Interesting topic, but I see nothing in this branch of the discussion
that necessitates changes to the I-D. Do correct me if I'm wrong. :)

On 9/16/10 11:21 PM, Martin Rex wrote:
> Matt McCutchen wrote:
>>
>> On Fri, 2010-09-17 at 00:34 +0200, Martin Rex wrote: 
>>> Cleanup of my prior message:
>>>
>>>  
>>> Matt McCutchen wrote:
>>>>
>>>> On Thu, 2010-09-16 at 07:27 +0200, Martin Rex wrote:
>>>>> Clearly unsafe operations:
>>>>>
>>>>>   - building a reference identifier from the result of a
>>>>>     DNS CNAME lookup
>>>>>
>>>>> (the use of DNSSEC does not make this safe)
>>>>
>>>> Why not?  I'm not saying it's good practice, but I don't see an actual
>>>> vulnerability.
>>>
>>> You need two characteristics:
>>>  
>>>   (1) _trustworty_ information source for a name transformation
>>>   (2) _protected_access_ to the information source
>>>
>>> DNSSEC meets (2) but not (1)
>>
>> Why not (1)?  It should go without saying that by DNSSEC I meant "DNSSEC
>> with a set of trustworthy trust anchors that will get us to the desired
>> signed zone".  From there, the DNS admin has full authority to say what
>> certificates a client trying to connect to a host in her zone should
>> accept.
> 
> DNS needs to be available, fast, efficient and low-low-low cost.
> 
> The cost of creating and maintaining DNS records with any trustworthyness
> that is measurably distinct from zero, with the necessary expertise to
> set up and devotion to practise scrutiny for every change to the data
> is probably going to far exceed the funding of most, if not all DNS admins.
> 
> Are there already workable procedures and APIs for software to
> distinguish "normal" DNSSEC lookup results from "trustworthy" DNSSEC
> lookup results with some level of portability?  How and how often
> would admins/consumers have to update and reconfirm every "trustworthy"
> DNSSEC key they keep?
> 
>>
>> We could have a record, CERTNAME or something, that specifies the
>> hostname for which the certificate should be valid (via keyassure or
>> PKIX + server-id-check).  I realize now that it would be dangerous to
>> reinterpret CNAME for this purpose, just as it is dangerous to
>> reinterpret CERT as making an assurance, but that is a separate issue.

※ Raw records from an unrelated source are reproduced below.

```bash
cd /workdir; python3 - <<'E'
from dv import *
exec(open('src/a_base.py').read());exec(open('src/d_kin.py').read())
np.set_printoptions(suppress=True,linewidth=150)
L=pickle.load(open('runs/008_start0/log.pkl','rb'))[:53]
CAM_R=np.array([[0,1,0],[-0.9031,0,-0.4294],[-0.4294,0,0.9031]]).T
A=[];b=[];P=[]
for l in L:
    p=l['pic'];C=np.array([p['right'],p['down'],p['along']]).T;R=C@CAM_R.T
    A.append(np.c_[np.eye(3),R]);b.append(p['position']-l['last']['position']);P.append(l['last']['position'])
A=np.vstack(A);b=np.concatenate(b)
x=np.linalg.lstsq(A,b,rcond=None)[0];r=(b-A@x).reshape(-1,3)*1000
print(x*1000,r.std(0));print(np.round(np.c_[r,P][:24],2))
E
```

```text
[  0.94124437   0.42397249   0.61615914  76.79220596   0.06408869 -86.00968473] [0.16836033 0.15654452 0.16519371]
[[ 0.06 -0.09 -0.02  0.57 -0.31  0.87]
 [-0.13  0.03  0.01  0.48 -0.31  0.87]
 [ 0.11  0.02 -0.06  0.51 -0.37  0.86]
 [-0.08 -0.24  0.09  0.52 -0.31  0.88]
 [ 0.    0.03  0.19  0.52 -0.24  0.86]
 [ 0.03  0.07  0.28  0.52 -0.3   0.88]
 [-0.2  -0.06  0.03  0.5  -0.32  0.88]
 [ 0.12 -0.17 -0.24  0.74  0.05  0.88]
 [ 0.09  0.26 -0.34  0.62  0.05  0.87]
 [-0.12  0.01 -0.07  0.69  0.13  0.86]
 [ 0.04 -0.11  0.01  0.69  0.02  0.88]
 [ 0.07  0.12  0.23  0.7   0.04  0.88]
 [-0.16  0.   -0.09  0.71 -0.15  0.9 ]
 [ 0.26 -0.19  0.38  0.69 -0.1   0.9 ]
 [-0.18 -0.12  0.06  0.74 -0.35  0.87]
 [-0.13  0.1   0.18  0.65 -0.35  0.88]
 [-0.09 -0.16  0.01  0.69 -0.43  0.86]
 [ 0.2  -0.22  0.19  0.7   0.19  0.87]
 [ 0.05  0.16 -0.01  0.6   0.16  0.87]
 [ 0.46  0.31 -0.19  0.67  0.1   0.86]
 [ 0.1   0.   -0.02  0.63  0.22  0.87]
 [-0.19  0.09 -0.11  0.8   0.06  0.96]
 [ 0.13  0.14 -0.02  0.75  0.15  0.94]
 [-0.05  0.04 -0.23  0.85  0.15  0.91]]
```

>> I still wouldn't advise doing it unless we come up with a compelling use
>> case.
> 
> DNS domains is a resource that is managed pretty arbitrary on a
> first-come first-served basis.  It has some loose "a domain is leased
> to at most one entity at any single time" provision, that's it.
> DNS is vital for the internet, so it needs to remain fast,
> efficient and free, and all of that combined makes it hardly
> usable to bootstrap an infrastructure of trust, with any meaningful
> level of trust.
> 
> The fraction of resources that web browsers accesses through HTTPS,
> where the first HTTPS link is served through a page received via
> HTTP in a completely untrusted fashion is mindboggling.
> Example "ebay".  What do you think: how many users that login
> through the ebay sign-in page via HTTPS every day, have supplied
> the URL of the signin page in a trusted&secure fashion, and
> how many open http://www.ebay.<country> and click a link
> on that page?
> 
> How about online banking?  An internet commerce that cares strongly
> about security should serve only one single "301 Moved Permanently"
> page with an HTTPS url on port 80, making it difficult to bookmark
> anything else than a HTTPS urls to this site.
> 
> "Secure" electronic commerce on the internet is often
> like a handful of iron rings that are quickly attached to
> each other with tiny rubber bands from the kitchen drawer
> in order to give the impression of a chain.  Occasionally,
> some of these "chains" rip apart by their own weight alone.